To be subject to Title VII or the ADEA, an employer must generally have the statutorily-required minimum number of employees. See 42 U.S.C. § 2000e(b) (minimum of fifteen employees for Title VII); 29 U.S.C. § 630(b) (minimum of twenty employees for the ADEA); see also Anderson v. Pac. Mar. Ass'n, 336 F.3d 924, 928-29 (9th Cir. 2003). However, a claim is not necessarily cognizable merely because the defendant meets the statutory definition of "employer". Id. at 929. There must also be some employment connection between the plaintiff and the employer-defendant. See Lutcher v. Musicians Union Local 47, 633 F.2d 880, 883 (9th Cir. 1980). That connection may be direct, as where the defendant solely or jointly employed the plaintiff at the time the conduct occurred, or indirect, as where the defendant's conduct interfered with the plaintiff's employment opportunities with another employer. See id. at 883 n. 3 (briefly mentioning interference with plaintiff's employment opportunities with another employer); see also EEOC v. Pac. Mar. Ass'n, 351 F.3d 1270, 1274 (9th Cir. 2003) (discussing both interference with plaintiff's employment opportunities and joint employment).

Here Fann could not have been Moore-White's sole employer because the undisputed facts very clearly indicate that Moore-White was employed by Mactec at all times relevant to this action. Mactec hired her in June 2007, at which point she was required to complete new-hire paperwork and attend an orientation. Mactec assigned her to the Big Lake project and paid her compensation and employment benefits throughout the project.

Nor was Fann a joint employer of Moore-White along with Mactec. Whether a joint employment relationship exists depends on the "economic realities" of a given relationship. Id. at 1275. Relevant factors include but are not limited to: (1) the defendant's right to hire, fire, or discipline the plaintiff, (2) the defendant's control over the plaintiff's pay rate, (3) the degree of control over the manner in which the plaintiff's work is to be performed, (4) the permanence of the working relationship, and (5) whether the service rendered is an integral part of the defendant's business. Id. at 1275-76.
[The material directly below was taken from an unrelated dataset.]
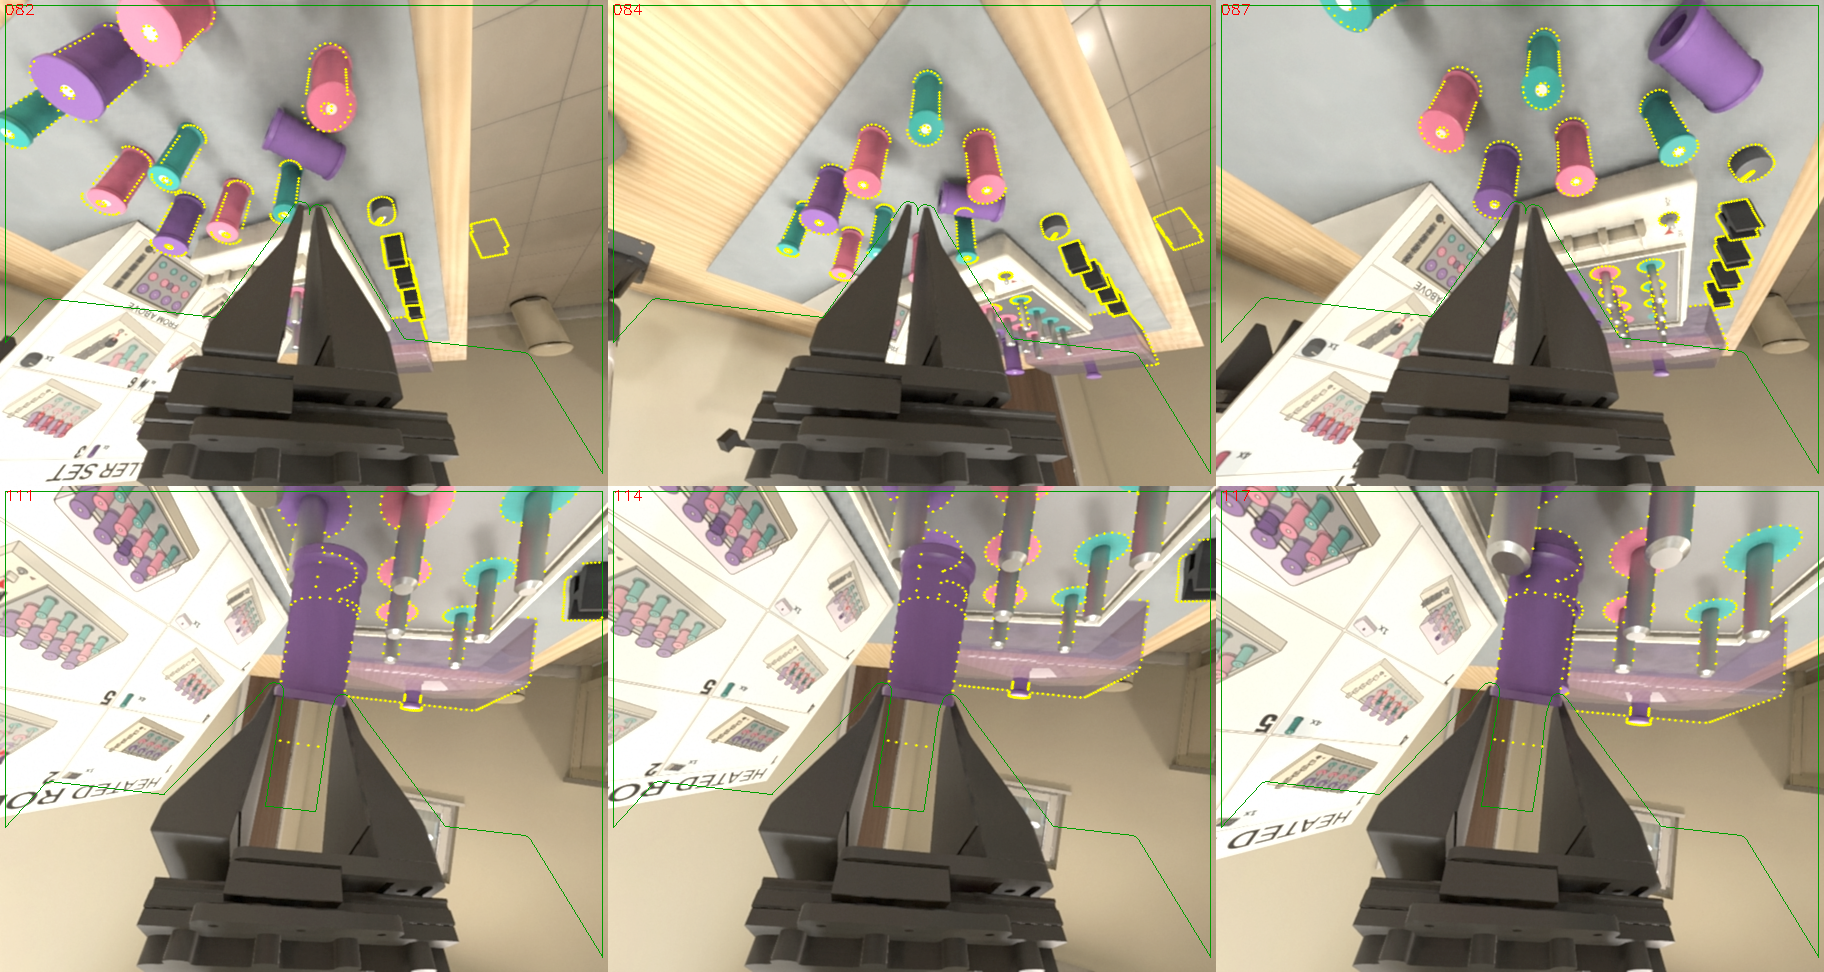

Moore-White was assigned to Fann's Big Lake project by Mactec. Fann had no right to hire, fire, or discipline Moore-White, as is evident from its unsuccessful attempt to have her removed from the project and the fact that it required no new-hire paperwork or orientations prior to the commencement of her work on the project. Fann also had no control over her formal performance evaluation, which referred to Fann only as a client. The terms, rate, and payment of Moore-White's compensation were controlled solely by Mactec, who was also entirely responsible for paying her social security taxes, unemployment compensation, and worker's compensation insurance premiums, and for providing the tools, supplies, and equipment necessary for Moore-White to do her job. Though she received some guidance from Fann employees as to where inspections were needed, Fann had no control over the manner in which she performed the substance of her quality control duties, which, by nature, were independent. When she had questions, she consulted HDR inspectors or individuals employed directly by the FHA. The working relationship between Moore-White and Fann was temporary in nature and necessary only because Fann was not in the business of providing quality control oversight. If anything, Moore-White's relationship with Fann was that of an independent contractor. Title VII, and therefore the ADEA, does not protect independent contractors. Adcock v. Chrysler Corp., 166 F.3d 1290, 1292 (9th Cir. 1999) (citing Lutcher, 633 F.2d at 883).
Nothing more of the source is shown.